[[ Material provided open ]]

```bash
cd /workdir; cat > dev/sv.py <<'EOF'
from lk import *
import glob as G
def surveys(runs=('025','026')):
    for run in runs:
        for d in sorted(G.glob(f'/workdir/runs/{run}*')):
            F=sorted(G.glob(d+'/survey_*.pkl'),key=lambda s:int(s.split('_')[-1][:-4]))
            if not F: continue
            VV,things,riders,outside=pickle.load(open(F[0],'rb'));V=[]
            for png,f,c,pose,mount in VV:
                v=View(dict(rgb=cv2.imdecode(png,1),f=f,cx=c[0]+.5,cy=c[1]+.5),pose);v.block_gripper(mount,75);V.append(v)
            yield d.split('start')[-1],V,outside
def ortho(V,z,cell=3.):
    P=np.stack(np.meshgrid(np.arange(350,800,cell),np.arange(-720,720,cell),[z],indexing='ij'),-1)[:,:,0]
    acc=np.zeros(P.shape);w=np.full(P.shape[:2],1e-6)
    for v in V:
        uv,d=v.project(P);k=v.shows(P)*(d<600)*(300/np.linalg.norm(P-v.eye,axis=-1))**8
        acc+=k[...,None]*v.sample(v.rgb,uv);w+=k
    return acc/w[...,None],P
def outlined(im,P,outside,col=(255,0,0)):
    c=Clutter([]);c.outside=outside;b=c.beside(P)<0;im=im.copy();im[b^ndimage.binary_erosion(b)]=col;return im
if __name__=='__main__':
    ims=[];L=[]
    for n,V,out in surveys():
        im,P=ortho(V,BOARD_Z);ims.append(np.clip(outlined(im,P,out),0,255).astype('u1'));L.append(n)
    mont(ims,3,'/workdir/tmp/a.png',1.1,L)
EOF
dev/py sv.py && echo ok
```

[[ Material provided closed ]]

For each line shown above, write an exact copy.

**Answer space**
```bash
cd /workdir; cat > dev/sv.py <<'EOF'
from lk import *
import glob as G
def surveys(runs=('025','026')):
    for run in runs:
        for d in sorted(G.glob(f'/workdir/runs/{run}*')):
            F=sorted(G.glob(d+'/survey_*.pkl'),key=lambda s:int(s.split('_')[-1][:-4]))
            if not F: continue
            VV,things,riders,outside=pickle.load(open(F[0],'rb'));V=[]
            for png,f,c,pose,mount in VV:
                v=View(dict(rgb=cv2.imdecode(png,1),f=f,cx=c[0]+.5,cy=c[1]+.5),pose);v.block_gripper(mount,75);V.append(v)
            yield d.split('start')[-1],V,outside
def ortho(V,z,cell=3.):
    P=np.stack(np.meshgrid(np.arange(350,800,cell),np.arange(-720,720,cell),[z],indexing='ij'),-1)[:,:,0]
    acc=np.zeros(P.shape);w=np.full(P.shape[:2],1e-6)
    for v in V:
        uv,d=v.project(P);k=v.shows(P)*(d<600)*(300/np.linalg.norm(P-v.eye,axis=-1))**8
        acc+=k[...,None]*v.sample(v.rgb,uv);w+=k
    return acc/w[...,None],P
def outlined(im,P,outside,col=(255,0,0)):
    c=Clutter([]);c.outside=outside;b=c.beside(P)<0;im=im.copy();im[b^ndimage.binary_erosion(b)]=col;return im
if __name__=='__main__':
    ims=[];L=[]
    for n,V,out in surveys():
        im,P=ortho(V,BOARD_Z);ims.append(np.clip(outlined(im,P,out),0,255).astype('u1'));L.append(n)
    mont(ims,3,'/workdir/tmp/a.png',1.1,L)
EOF
dev/py sv.py && echo ok
```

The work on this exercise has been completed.